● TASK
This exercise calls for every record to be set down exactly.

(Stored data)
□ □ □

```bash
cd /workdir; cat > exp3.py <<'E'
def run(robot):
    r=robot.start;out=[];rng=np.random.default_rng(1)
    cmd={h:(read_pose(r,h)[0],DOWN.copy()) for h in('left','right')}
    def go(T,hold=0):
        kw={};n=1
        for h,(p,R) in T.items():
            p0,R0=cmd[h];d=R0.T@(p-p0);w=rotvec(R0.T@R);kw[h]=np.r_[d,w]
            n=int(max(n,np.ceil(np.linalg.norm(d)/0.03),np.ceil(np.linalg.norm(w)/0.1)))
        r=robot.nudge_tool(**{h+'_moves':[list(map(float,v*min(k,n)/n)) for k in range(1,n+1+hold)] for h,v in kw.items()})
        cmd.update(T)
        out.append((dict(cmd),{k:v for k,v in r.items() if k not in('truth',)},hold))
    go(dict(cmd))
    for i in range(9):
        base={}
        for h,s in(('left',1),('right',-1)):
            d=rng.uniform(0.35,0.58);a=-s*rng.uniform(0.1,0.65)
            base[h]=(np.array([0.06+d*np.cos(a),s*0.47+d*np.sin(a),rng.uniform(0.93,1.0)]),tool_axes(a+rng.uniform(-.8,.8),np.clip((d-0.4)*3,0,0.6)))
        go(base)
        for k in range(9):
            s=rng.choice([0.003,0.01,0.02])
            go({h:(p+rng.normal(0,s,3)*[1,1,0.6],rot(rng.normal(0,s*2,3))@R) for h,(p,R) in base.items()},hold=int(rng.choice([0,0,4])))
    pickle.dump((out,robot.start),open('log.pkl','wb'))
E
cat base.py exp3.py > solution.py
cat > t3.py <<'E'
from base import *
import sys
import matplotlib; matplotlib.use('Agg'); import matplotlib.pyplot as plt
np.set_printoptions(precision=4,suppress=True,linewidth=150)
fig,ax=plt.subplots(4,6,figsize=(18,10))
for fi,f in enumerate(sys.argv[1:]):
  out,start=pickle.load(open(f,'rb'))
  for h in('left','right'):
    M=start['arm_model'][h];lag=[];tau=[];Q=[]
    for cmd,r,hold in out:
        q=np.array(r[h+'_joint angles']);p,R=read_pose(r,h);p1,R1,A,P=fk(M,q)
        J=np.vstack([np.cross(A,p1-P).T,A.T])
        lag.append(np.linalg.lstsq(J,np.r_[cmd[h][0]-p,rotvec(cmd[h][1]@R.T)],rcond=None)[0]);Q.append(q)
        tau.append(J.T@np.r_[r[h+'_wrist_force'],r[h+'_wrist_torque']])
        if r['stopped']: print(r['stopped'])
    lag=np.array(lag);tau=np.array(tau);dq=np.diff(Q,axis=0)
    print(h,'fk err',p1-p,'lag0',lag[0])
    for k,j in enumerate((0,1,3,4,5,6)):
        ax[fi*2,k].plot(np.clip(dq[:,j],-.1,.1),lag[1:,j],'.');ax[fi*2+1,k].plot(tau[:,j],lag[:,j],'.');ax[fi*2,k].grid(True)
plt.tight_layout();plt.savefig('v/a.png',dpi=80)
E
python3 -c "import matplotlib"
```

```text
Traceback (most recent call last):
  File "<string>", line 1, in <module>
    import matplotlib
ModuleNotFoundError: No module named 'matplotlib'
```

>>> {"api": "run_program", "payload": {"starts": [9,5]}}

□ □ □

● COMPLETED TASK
```bash
cd /workdir; cat > exp3.py <<'E'
def run(robot):
    r=robot.start;out=[];rng=np.random.default_rng(1)
    cmd={h:(read_pose(r,h)[0],DOWN.copy()) for h in('left','right')}
    def go(T,hold=0):
        kw={};n=1
        for h,(p,R) in T.items():
            p0,R0=cmd[h];d=R0.T@(p-p0);w=rotvec(R0.T@R);kw[h]=np.r_[d,w]
            n=int(max(n,np.ceil(np.linalg.norm(d)/0.03),np.ceil(np.linalg.norm(w)/0.1)))
        r=robot.nudge_tool(**{h+'_moves':[list(map(float,v*min(k,n)/n)) for k in range(1,n+1+hold)] for h,v in kw.items()})
        cmd.update(T)
        out.append((dict(cmd),{k:v for k,v in r.items() if k not in('truth',)},hold))
    go(dict(cmd))
    for i in range(9):
        base={}
        for h,s in(('left',1),('right',-1)):
            d=rng.uniform(0.35,0.58);a=-s*rng.uniform(0.1,0.65)
            base[h]=(np.array([0.06+d*np.cos(a),s*0.47+d*np.sin(a),rng.uniform(0.93,1.0)]),tool_axes(a+rng.uniform(-.8,.8),np.clip((d-0.4)*3,0,0.6)))
        go(base)
        for k in range(9):
            s=rng.choice([0.003,0.01,0.02])
            go({h:(p+rng.normal(0,s,3)*[1,1,0.6],rot(rng.normal(0,s*2,3))@R) for h,(p,R) in base.items()},hold=int(rng.choice([0,0,4])))
    pickle.dump((out,robot.start),open('log.pkl','wb'))
E
cat base.py exp3.py > solution.py
cat > t3.py <<'E'
from base import *
import sys
import matplotlib; matplotlib.use('Agg'); import matplotlib.pyplot as plt
np.set_printoptions(precision=4,suppress=True,linewidth=150)
fig,ax=plt.subplots(4,6,figsize=(18,10))
for fi,f in enumerate(sys.argv[1:]):
  out,start=pickle.load(open(f,'rb'))
  for h in('left','right'):
    M=start['arm_model'][h];lag=[];tau=[];Q=[]
    for cmd,r,hold in out:
        q=np.array(r[h+'_joint angles']);p,R=read_pose(r,h);p1,R1,A,P=fk(M,q)
        J=np.vstack([np.cross(A,p1-P).T,A.T])
        lag.append(np.linalg.lstsq(J,np.r_[cmd[h][0]-p,rotvec(cmd[h][1]@R.T)],rcond=None)[0]);Q.append(q)
        tau.append(J.T@np.r_[r[h+'_wrist_force'],r[h+'_wrist_torque']])
        if r['stopped']: print(r['stopped'])
    lag=np.array(lag);tau=np.array(tau);dq=np.diff(Q,axis=0)
    print(h,'fk err',p1-p,'lag0',lag[0])
    for k,j in enumerate((0,1,3,4,5,6)):
        ax[fi*2,k].plot(np.clip(dq[:,j],-.1,.1),lag[1:,j],'.');ax[fi*2+1,k].plot(tau[:,j],lag[:,j],'.');ax[fi*2,k].grid(True)
plt.tight_layout();plt.savefig('v/a.png',dpi=80)
E
python3 -c "import matplotlib"
```

```text
Traceback (most recent call last):
  File "<string>", line 1, in <module>
    import matplotlib
ModuleNotFoundError: No module named 'matplotlib'
```

>>> {"api": "run_program", "payload": {"starts": [9,5]}}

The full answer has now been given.